Saurabh 😎

WWDC 2014: Advanced Graphics and Animations for iOS Apps

Core Animation Pipeline

Event handling phase - application builds a view hierarchy (either through UIKit or directly with Core Animation)

Commit transaction phase - view hierarchy is then committed to the render server over IPC (render server is "server-side" version of Core Animation)

View hierarchy is rendered using Metal/OpenGL on GPU

Note that render server has to wait for next vsync to get buffers from display to render to before issuing draw calls for the GPU (see the gap between Decode and Draw Calls in diagram below)

Commit transaction (which happens in your app) has 4 sub-phases:

  1. Layout - set up views
  2. Display - draw views
  1. Prepare - additional Core Animation work
  1. Commit - serialize layers and send to render server

Animations are processed in 3 stages (first 2 in your app, last step in render server):

  1. Create animation and update view hierarchy
  2. Prepare and commit animation
  3. Render each frame (render server)
Rendering Concepts

Tile-based rendering - screen is split into tiles of NxN pixels (each tile fits in SoC cache)

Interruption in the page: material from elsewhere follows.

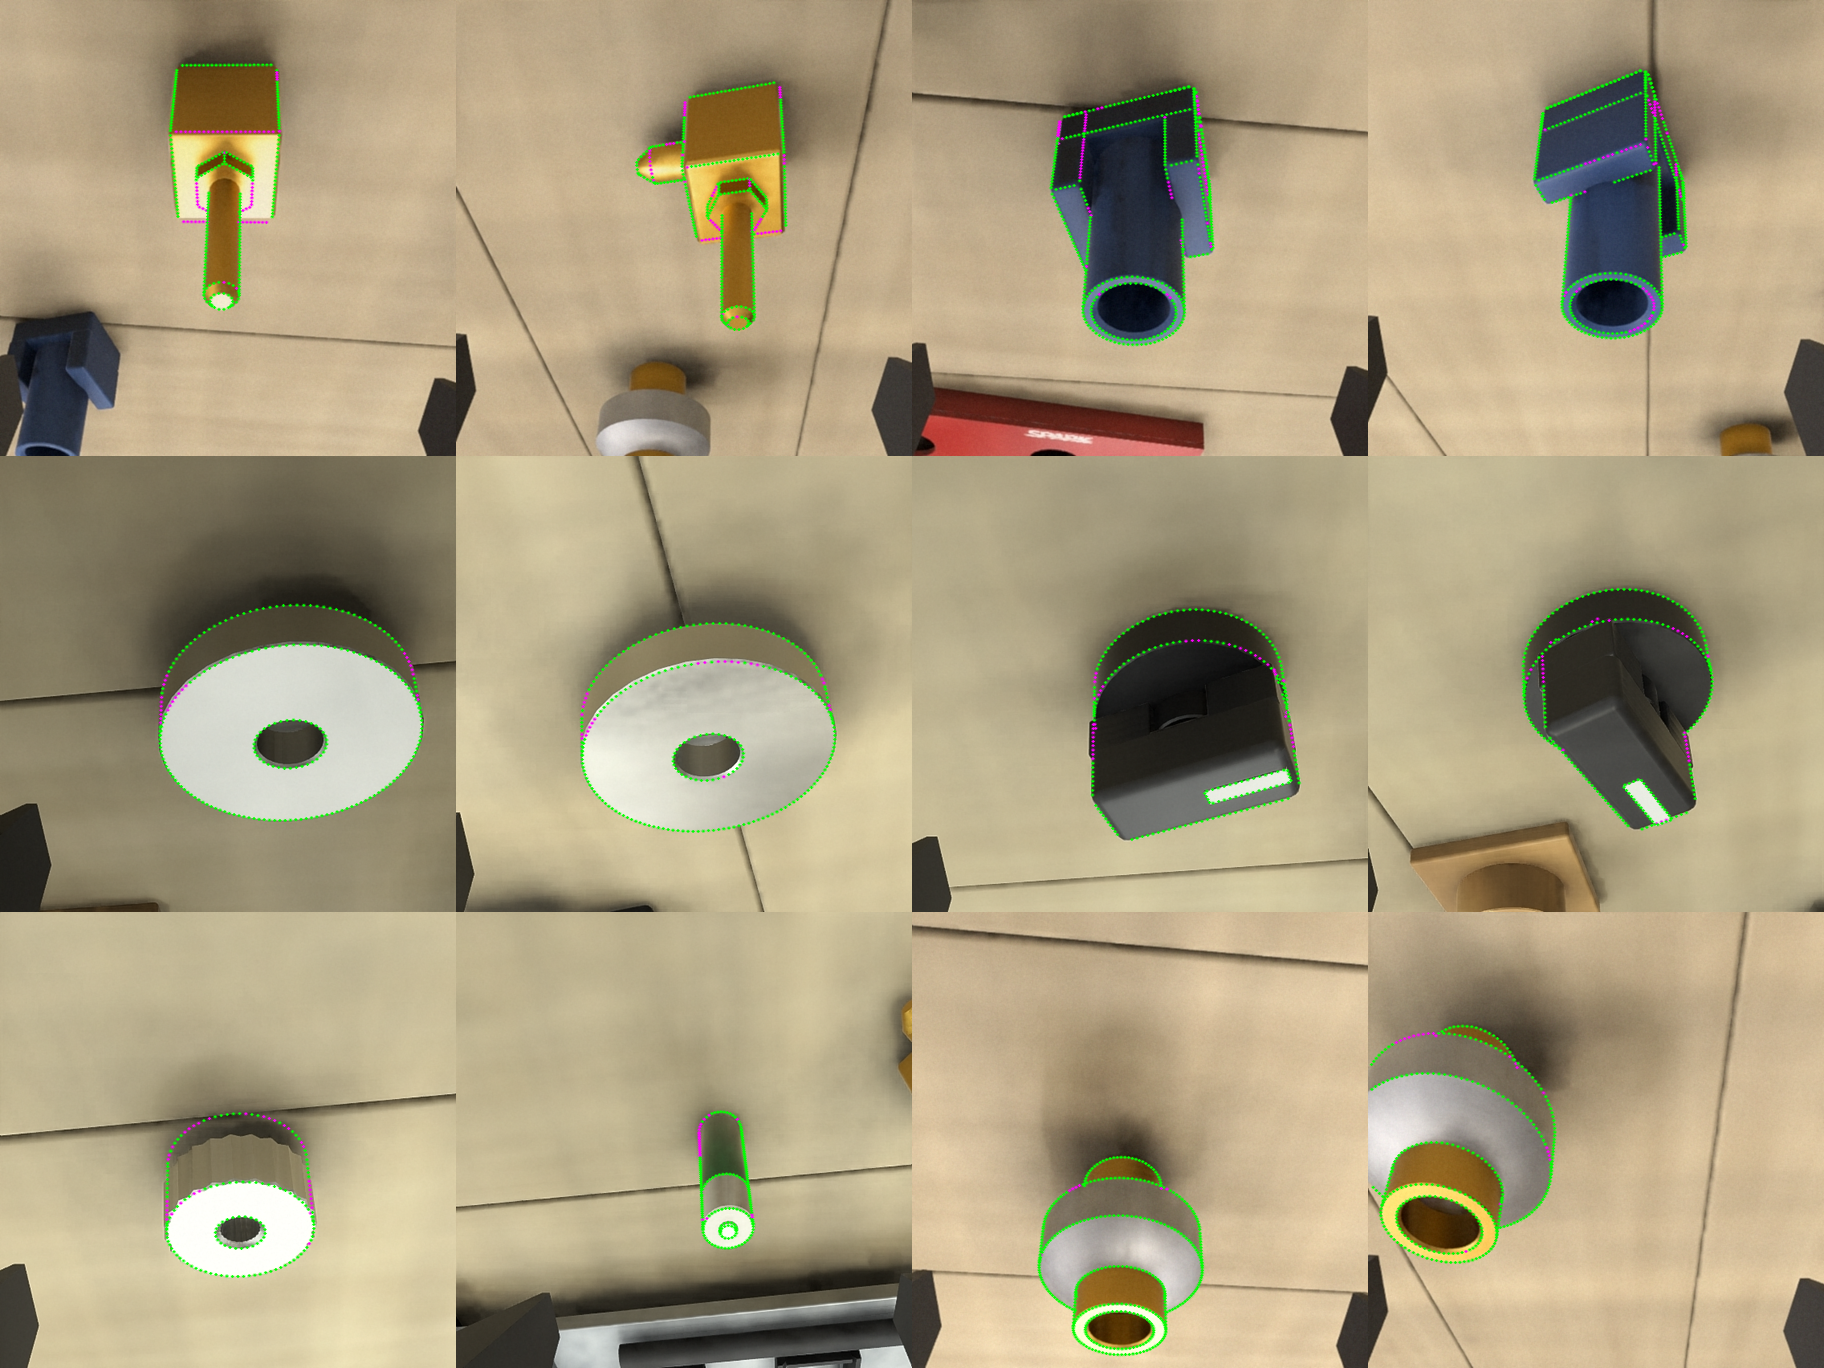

Geometry is split into tile buckets

Example: phone icon

Rasterization begins after all geometry is submitted

Render pass steps:

  1. Core Animation submits OpenGL/Metal calls to GPU command buffer
  2. Vertex processing (i.e. vertex shaders) transform all vertices into screen space
  3. Perform tiling (i.e. split geometry into tiles) and write tiled geometry to parameter buffer
  4. GPU waits until all geometry is processed or until parameter buffer is full
  5. Pixel processing (i.e. pixel shaders) and writes output to render buffer

Example: Masking requires 3 render passes
Render pass 1: Render layer mask into texture
Render pass 2: Render layer content to texture
Render pass 3: Apply mask to content texture

UIBlurEffect

UIBlurEffect requires 5 render passes (but exact number of render passes can depend on hardware model)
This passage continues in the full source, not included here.